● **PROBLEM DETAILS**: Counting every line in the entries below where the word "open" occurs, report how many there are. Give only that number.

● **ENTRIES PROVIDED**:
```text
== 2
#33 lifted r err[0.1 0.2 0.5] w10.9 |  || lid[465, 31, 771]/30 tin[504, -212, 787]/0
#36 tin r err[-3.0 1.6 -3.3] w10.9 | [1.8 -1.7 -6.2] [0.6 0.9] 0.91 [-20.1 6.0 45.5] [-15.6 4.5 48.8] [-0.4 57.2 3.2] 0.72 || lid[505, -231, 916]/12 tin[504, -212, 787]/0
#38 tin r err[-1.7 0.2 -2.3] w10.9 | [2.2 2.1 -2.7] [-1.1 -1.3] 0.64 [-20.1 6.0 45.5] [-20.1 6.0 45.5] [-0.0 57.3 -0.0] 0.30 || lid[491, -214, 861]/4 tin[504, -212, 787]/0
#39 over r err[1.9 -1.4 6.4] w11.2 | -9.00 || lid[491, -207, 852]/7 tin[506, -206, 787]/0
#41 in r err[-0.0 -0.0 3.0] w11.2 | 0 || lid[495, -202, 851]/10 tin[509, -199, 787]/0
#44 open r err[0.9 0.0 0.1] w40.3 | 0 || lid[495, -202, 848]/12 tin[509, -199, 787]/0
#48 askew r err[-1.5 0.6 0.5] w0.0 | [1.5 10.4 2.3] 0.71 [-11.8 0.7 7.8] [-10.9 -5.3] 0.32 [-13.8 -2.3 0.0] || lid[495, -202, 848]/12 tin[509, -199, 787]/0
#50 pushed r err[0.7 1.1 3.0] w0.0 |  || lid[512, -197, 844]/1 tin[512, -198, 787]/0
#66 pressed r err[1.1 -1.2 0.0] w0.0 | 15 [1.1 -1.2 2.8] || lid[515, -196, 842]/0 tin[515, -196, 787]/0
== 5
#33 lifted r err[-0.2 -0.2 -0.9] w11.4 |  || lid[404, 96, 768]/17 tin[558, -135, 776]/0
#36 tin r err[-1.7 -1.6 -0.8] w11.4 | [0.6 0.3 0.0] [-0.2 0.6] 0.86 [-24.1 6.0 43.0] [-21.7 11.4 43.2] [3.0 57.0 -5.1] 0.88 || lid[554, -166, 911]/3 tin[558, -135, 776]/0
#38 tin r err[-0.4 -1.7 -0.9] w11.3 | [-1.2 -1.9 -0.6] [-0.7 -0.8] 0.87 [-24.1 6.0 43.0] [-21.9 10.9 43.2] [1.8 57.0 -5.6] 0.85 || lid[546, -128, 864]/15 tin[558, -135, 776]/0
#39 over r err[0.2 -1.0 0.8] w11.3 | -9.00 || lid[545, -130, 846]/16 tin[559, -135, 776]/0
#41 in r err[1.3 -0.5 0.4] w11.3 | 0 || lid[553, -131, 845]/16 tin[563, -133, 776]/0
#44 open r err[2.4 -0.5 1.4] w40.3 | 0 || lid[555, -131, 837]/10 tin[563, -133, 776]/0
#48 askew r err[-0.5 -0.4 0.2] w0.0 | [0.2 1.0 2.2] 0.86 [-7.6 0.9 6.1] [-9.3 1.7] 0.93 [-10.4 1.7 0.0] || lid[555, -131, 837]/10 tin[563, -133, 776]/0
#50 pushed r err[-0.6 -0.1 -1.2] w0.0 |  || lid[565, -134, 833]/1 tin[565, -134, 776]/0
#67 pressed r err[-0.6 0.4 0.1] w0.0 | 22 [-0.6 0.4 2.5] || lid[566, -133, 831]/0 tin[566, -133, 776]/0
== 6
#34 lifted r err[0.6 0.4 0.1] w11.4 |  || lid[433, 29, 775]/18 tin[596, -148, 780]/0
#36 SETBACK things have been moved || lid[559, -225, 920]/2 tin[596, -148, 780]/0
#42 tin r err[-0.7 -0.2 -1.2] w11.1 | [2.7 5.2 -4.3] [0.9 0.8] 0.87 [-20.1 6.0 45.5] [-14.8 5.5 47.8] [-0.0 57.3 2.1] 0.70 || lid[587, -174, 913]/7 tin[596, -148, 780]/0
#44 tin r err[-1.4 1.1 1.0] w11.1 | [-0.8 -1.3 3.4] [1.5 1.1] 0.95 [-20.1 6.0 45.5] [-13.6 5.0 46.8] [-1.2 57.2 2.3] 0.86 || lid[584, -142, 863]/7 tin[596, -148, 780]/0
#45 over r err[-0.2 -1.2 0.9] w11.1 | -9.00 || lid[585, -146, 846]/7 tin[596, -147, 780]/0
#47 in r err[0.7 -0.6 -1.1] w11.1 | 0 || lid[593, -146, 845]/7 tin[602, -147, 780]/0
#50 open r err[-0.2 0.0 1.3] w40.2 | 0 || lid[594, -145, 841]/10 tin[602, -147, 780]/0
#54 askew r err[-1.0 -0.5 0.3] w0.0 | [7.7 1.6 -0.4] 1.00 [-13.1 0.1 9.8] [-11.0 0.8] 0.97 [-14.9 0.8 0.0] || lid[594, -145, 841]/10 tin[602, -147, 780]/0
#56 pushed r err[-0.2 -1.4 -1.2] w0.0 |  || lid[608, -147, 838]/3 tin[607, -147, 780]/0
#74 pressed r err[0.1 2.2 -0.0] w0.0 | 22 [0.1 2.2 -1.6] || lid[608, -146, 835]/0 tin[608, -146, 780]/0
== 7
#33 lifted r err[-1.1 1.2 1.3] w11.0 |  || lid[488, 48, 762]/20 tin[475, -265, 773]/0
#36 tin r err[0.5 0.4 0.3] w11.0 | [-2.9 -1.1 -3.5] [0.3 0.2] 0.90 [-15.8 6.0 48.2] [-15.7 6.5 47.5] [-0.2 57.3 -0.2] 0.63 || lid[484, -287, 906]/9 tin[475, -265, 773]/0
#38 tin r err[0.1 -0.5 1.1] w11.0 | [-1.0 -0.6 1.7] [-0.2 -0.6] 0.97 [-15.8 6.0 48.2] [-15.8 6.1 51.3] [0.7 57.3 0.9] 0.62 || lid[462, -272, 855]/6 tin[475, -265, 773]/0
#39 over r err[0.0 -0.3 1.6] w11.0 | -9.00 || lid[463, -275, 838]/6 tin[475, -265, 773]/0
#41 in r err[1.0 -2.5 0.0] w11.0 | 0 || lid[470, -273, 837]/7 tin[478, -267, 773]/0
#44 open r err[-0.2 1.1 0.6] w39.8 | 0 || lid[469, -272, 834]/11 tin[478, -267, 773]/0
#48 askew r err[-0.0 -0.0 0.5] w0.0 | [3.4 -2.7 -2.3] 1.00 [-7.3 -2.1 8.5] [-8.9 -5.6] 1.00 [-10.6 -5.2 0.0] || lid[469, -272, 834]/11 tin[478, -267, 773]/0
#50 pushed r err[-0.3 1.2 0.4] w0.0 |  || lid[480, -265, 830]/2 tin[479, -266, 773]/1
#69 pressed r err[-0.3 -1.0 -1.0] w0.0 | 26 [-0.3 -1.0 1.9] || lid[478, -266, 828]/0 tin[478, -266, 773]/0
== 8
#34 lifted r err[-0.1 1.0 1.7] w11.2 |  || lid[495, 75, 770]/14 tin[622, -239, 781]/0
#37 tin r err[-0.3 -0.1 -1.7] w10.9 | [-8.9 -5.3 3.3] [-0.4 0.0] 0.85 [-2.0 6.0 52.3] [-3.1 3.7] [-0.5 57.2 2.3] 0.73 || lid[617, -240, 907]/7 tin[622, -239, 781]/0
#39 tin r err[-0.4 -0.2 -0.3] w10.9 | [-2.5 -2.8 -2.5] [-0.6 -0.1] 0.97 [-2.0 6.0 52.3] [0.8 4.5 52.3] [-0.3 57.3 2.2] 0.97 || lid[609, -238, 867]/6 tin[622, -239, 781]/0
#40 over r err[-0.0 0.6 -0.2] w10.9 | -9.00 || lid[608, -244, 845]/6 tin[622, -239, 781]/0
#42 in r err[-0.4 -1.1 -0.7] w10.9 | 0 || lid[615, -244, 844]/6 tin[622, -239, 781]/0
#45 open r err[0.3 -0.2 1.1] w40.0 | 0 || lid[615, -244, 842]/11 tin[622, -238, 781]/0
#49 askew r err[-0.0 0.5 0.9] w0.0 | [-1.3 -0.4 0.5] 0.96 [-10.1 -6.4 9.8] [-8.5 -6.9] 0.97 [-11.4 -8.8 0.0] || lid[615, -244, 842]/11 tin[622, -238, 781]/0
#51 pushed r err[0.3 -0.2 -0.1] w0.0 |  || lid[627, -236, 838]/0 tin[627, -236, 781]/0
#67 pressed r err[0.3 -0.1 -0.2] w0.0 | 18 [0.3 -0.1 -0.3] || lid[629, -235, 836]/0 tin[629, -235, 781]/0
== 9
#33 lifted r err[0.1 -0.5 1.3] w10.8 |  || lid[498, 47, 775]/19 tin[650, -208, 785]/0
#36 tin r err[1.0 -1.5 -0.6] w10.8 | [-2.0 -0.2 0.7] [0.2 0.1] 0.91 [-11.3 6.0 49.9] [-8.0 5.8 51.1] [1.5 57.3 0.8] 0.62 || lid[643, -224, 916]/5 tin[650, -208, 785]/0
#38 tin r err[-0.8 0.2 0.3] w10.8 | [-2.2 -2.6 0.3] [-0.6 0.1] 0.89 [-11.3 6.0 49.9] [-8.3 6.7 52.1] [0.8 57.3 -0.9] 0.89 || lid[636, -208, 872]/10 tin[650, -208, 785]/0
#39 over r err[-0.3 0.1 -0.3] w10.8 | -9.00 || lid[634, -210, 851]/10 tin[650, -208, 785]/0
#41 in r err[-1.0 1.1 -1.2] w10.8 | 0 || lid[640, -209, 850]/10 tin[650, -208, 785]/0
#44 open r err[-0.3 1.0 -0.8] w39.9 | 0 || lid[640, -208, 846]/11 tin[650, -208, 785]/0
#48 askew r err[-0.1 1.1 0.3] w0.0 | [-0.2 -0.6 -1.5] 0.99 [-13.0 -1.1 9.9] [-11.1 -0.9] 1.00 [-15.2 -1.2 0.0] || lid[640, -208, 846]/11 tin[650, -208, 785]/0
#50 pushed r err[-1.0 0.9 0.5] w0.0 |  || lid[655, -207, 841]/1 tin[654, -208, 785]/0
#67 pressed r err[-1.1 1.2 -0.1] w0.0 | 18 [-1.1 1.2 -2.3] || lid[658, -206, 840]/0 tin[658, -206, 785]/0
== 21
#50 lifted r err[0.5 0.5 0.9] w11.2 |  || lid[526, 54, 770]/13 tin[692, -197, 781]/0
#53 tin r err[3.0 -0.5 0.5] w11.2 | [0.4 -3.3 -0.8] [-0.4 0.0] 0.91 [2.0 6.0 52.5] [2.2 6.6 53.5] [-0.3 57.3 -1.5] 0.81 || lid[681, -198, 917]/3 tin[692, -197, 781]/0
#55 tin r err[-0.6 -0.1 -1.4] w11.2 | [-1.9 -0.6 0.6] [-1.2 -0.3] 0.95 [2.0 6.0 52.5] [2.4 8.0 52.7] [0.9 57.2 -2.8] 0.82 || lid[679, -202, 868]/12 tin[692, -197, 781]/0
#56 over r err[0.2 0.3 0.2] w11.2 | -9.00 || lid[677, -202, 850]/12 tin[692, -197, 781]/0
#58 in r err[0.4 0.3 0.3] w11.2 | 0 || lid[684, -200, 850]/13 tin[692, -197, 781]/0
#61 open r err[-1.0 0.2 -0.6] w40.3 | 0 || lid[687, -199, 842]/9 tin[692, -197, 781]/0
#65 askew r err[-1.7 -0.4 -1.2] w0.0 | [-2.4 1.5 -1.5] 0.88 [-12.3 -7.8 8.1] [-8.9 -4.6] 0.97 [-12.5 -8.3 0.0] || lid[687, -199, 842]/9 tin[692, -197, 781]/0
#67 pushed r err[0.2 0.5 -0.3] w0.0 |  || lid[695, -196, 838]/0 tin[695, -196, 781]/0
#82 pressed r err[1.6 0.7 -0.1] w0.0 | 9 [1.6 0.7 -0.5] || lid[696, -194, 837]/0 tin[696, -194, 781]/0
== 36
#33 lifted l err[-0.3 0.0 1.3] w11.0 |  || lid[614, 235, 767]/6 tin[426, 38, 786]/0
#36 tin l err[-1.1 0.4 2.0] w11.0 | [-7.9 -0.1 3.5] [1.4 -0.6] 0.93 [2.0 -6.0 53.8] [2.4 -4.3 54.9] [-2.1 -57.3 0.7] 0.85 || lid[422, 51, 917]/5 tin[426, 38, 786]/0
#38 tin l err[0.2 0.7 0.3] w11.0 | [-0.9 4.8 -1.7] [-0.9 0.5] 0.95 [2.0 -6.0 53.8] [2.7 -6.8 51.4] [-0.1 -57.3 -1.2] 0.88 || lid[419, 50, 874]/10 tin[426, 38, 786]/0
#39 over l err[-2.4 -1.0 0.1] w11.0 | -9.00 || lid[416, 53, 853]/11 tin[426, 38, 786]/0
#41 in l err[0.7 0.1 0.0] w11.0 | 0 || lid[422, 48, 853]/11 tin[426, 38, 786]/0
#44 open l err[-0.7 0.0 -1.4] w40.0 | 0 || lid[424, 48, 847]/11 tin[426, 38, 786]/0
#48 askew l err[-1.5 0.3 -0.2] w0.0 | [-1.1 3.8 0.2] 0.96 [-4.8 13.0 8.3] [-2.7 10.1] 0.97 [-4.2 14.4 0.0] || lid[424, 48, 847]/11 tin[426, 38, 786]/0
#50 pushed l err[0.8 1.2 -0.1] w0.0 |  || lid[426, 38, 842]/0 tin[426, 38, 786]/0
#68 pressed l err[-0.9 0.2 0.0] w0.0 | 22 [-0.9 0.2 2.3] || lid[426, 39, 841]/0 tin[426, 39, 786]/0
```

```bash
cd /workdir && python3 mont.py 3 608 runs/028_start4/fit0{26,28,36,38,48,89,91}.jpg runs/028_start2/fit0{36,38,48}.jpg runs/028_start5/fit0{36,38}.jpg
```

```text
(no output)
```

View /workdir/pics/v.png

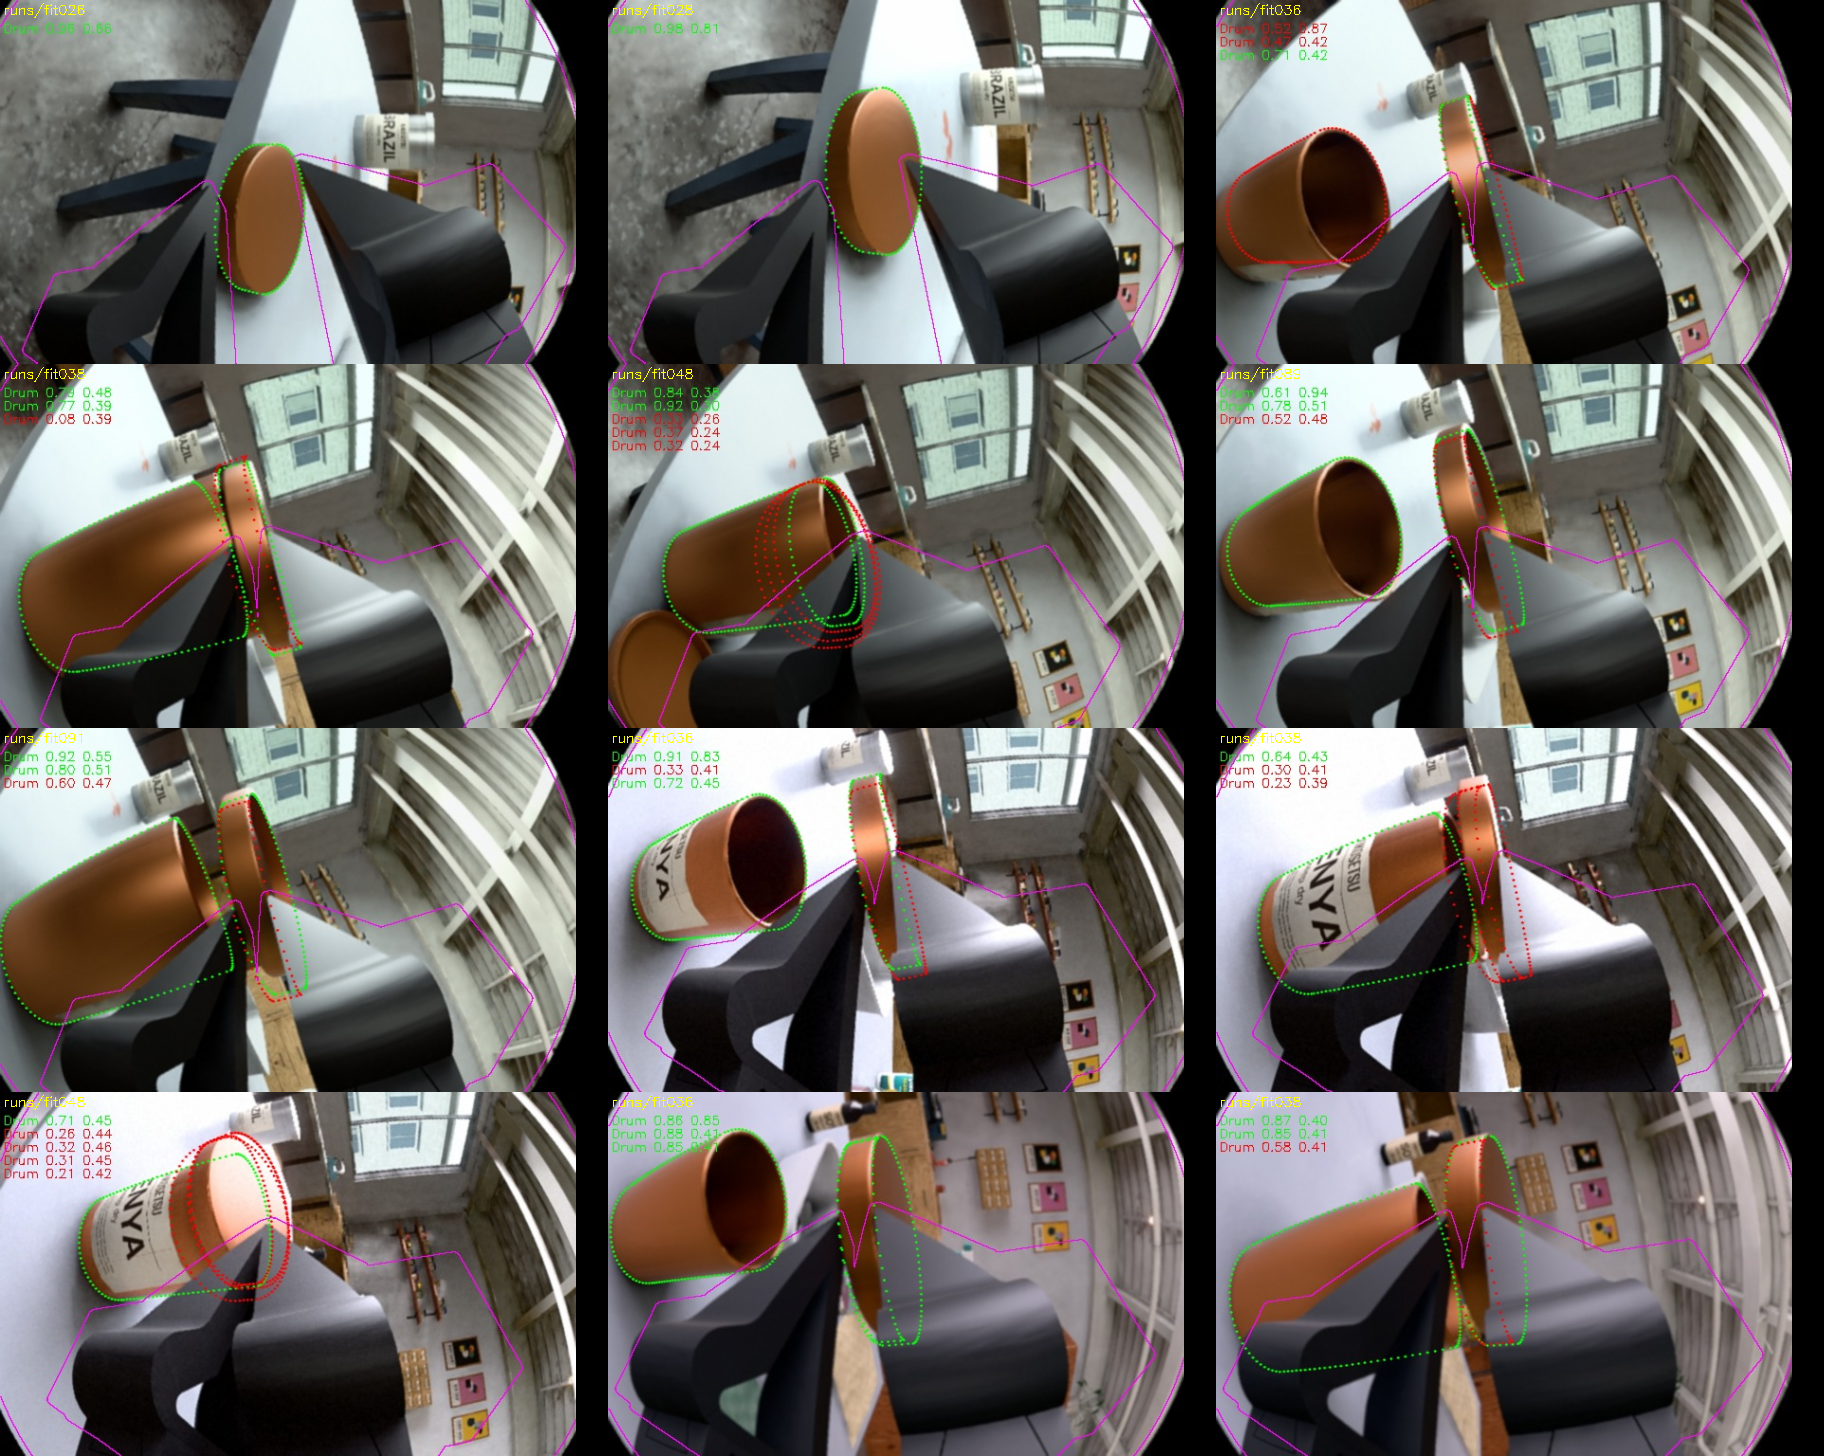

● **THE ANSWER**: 8